- Born: July 18, 1982 (age 44) Carberry, Manitoba

Team
- Curling club: Brandon CC Brandon, MB
- Skip: Steve Irwin
- Third: Daley Peters
- Second: Travis Taylor
- Lead: Travis Brooks
- Alternate: Kody Janzen

Curling career
- Member Association: Manitoba

= Steve Irwin (curler) =

Canadian curler (born 1982)

Steven Irwin (born July 18, 1982 in Carberry, Manitoba) is a Canadian curler from Brandon, Manitoba. He skips a team on the World Curling Tour.

Irwin, representing the Brandon Curling Club, is a three-time provincial curling club champion, having won in 2010, 2012 and 2013. As such, he represented Manitoba at the 2010 The Dominion Curling Club Championship, the 2012 The Dominion Curling Club Championship and the 2013 The Dominion Curling Club Championship. In 2010, he led his rink to a semi-final loss, after posting a 6-0 record. In 2012, his team was undefeated until losing to Alberta in the final. In 2013 he found less success, winning just one game in the championship.

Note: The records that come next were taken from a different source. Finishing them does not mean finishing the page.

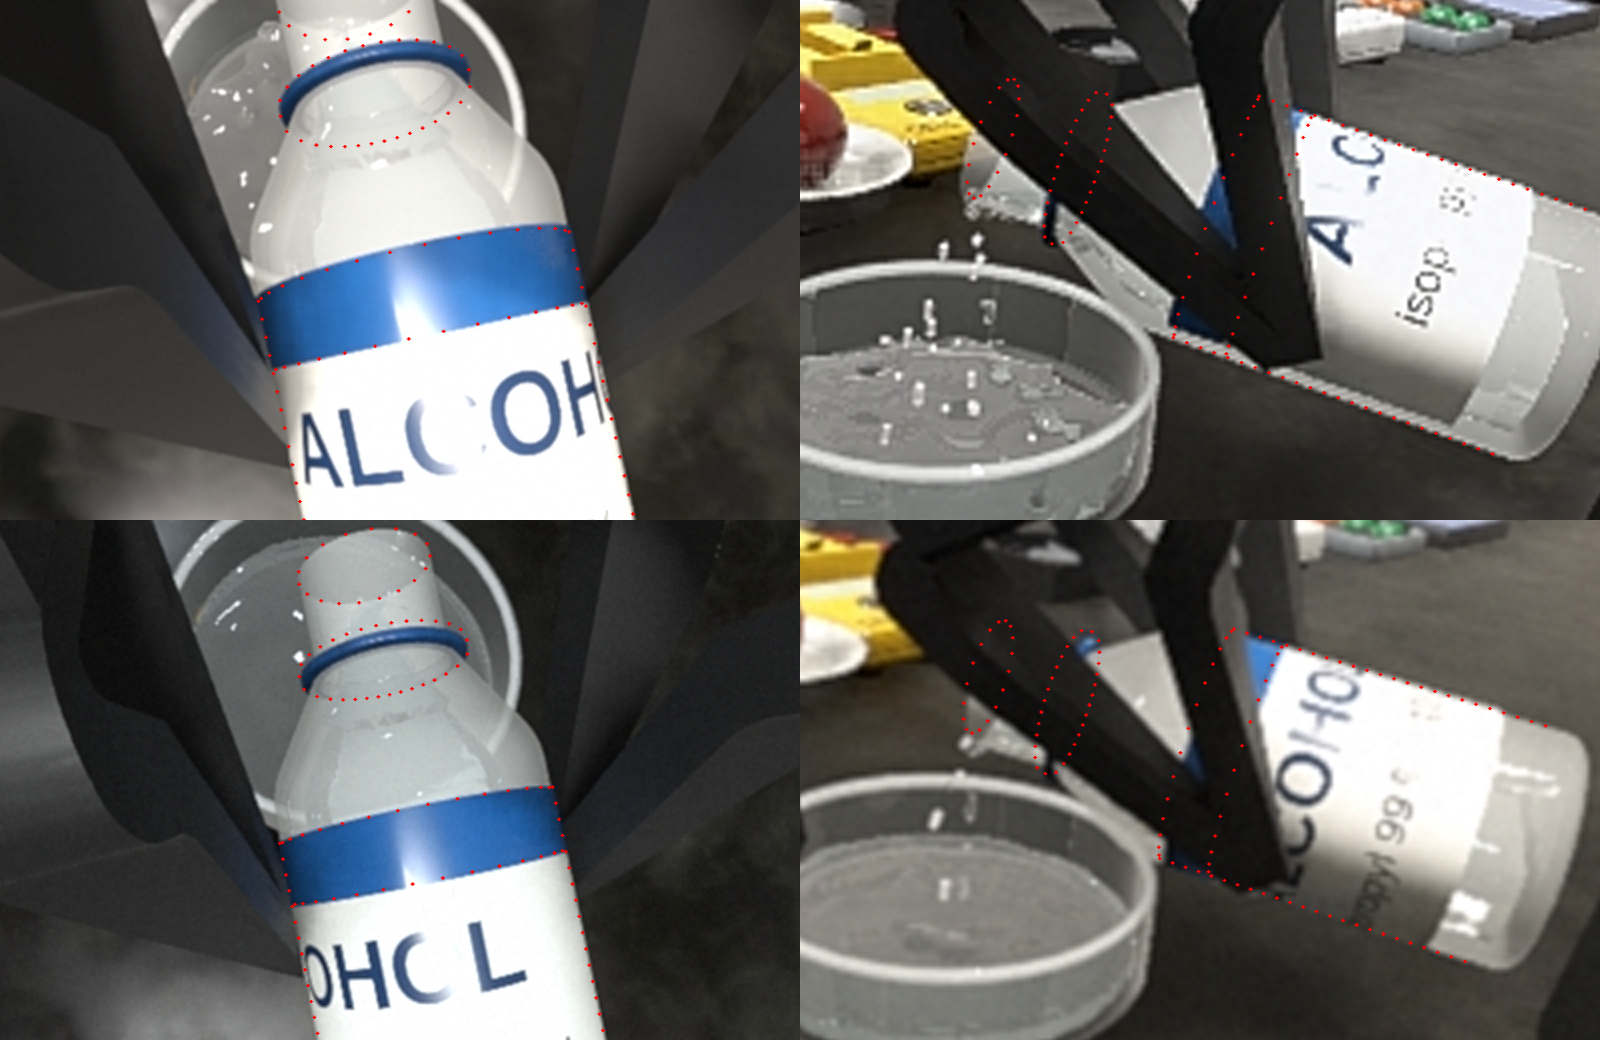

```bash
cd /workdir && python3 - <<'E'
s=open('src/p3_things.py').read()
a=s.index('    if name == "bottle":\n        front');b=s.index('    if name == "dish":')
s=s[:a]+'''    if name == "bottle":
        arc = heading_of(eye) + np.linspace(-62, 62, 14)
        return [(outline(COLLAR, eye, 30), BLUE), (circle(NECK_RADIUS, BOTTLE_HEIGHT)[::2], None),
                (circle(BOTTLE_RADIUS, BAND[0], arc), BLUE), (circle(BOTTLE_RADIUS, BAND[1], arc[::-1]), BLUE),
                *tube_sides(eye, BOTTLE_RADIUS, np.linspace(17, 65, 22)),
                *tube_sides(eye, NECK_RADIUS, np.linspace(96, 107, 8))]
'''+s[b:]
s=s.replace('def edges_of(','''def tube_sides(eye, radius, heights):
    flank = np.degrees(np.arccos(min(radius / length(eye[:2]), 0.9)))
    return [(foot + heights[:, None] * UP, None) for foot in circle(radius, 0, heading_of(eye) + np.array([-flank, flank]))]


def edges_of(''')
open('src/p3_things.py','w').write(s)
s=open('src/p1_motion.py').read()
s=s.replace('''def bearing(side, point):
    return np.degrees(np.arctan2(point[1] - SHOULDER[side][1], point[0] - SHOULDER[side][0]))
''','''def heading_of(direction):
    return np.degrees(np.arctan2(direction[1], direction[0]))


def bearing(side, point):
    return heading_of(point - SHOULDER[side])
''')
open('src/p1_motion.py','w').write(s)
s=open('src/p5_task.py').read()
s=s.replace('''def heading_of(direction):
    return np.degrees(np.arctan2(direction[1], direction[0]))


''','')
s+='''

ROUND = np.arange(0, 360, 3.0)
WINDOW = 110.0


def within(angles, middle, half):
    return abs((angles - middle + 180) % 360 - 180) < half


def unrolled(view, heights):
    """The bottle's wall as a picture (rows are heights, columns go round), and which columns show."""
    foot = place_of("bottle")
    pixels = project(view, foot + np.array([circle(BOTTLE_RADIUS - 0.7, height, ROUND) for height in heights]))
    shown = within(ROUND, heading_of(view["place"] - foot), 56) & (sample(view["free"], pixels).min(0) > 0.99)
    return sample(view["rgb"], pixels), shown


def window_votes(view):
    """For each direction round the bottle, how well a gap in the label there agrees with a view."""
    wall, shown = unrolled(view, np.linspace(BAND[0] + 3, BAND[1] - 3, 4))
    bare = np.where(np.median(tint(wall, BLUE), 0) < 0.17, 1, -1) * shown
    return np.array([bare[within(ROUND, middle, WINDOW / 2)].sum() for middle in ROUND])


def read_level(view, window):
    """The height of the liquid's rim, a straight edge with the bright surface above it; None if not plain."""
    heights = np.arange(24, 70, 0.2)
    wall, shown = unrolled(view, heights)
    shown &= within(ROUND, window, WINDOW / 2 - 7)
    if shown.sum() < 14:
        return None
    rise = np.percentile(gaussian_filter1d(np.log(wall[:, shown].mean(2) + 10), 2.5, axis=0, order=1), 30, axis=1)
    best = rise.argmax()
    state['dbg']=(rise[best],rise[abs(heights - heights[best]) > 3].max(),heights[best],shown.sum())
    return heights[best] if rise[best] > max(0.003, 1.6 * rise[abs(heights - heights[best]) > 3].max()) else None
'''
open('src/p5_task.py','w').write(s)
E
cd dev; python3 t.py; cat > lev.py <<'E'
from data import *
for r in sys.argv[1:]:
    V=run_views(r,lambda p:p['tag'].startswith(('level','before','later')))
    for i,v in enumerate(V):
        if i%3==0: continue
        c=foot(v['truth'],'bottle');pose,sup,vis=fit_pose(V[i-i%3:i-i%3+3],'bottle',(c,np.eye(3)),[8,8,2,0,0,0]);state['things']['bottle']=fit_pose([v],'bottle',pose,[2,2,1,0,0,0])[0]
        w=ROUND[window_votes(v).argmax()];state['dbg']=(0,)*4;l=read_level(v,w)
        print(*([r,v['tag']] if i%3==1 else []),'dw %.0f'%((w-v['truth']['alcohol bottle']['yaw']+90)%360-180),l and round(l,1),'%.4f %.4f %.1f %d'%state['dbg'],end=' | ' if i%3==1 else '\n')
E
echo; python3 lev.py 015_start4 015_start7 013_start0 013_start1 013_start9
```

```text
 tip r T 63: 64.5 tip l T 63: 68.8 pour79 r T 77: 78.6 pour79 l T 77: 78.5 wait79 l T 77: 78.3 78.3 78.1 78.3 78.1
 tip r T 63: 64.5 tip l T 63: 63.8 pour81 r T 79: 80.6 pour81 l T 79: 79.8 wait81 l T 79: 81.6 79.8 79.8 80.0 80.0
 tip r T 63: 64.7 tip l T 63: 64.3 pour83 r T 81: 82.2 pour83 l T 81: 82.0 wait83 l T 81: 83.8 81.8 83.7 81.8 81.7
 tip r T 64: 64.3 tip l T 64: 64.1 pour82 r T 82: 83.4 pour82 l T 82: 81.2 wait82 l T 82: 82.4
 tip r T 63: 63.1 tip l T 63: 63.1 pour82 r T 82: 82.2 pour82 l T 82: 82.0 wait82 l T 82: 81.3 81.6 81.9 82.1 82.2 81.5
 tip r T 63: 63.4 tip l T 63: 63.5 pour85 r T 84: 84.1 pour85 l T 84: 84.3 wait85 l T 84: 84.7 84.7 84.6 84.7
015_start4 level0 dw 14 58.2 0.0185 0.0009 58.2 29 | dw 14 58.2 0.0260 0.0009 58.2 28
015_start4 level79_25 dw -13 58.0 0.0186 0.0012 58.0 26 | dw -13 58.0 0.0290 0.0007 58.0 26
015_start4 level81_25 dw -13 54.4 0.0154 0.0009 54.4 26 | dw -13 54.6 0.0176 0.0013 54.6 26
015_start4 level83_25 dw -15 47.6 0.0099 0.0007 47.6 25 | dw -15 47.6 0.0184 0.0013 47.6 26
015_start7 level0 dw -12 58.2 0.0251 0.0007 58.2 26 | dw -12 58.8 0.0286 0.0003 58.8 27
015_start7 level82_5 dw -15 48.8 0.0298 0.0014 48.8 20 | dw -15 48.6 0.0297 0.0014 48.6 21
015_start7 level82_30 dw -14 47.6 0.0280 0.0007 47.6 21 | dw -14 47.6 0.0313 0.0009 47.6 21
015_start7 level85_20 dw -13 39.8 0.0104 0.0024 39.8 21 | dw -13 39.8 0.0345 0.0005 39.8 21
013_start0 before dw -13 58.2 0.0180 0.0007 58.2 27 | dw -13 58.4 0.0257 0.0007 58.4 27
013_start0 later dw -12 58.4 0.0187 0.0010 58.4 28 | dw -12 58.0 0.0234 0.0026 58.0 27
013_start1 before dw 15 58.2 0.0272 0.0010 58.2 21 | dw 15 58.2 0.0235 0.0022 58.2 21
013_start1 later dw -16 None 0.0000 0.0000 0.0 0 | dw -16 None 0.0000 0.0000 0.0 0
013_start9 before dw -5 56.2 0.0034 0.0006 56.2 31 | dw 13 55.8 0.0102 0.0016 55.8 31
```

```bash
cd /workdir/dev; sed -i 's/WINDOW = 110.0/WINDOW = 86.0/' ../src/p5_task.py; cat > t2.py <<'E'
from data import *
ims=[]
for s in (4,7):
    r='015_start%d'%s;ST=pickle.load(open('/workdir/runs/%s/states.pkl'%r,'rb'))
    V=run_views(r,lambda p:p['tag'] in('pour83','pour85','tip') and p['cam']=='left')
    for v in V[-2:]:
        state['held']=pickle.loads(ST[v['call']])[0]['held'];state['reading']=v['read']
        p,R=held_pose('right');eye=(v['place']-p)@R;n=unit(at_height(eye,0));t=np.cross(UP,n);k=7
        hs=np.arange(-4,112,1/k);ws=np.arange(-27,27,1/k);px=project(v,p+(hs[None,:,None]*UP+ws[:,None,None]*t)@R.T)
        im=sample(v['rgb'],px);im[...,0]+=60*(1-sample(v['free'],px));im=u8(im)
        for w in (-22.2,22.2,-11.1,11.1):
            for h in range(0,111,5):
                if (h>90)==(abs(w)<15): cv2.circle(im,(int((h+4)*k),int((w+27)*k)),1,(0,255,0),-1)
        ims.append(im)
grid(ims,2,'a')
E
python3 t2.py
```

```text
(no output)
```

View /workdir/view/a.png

On the World Curling Tour, Irwin played third for the Terry McNamee rink until forming his own team in 2013. The 2014 Safeway Championship was Irwin's first provincial championship as a skip after leaving the McNamee rink. At the provincial championships, he led his team all the way to the playoffs, where he lost in the 3 vs. 4 game.

Irwin's sister, Stacey is another competitive curler.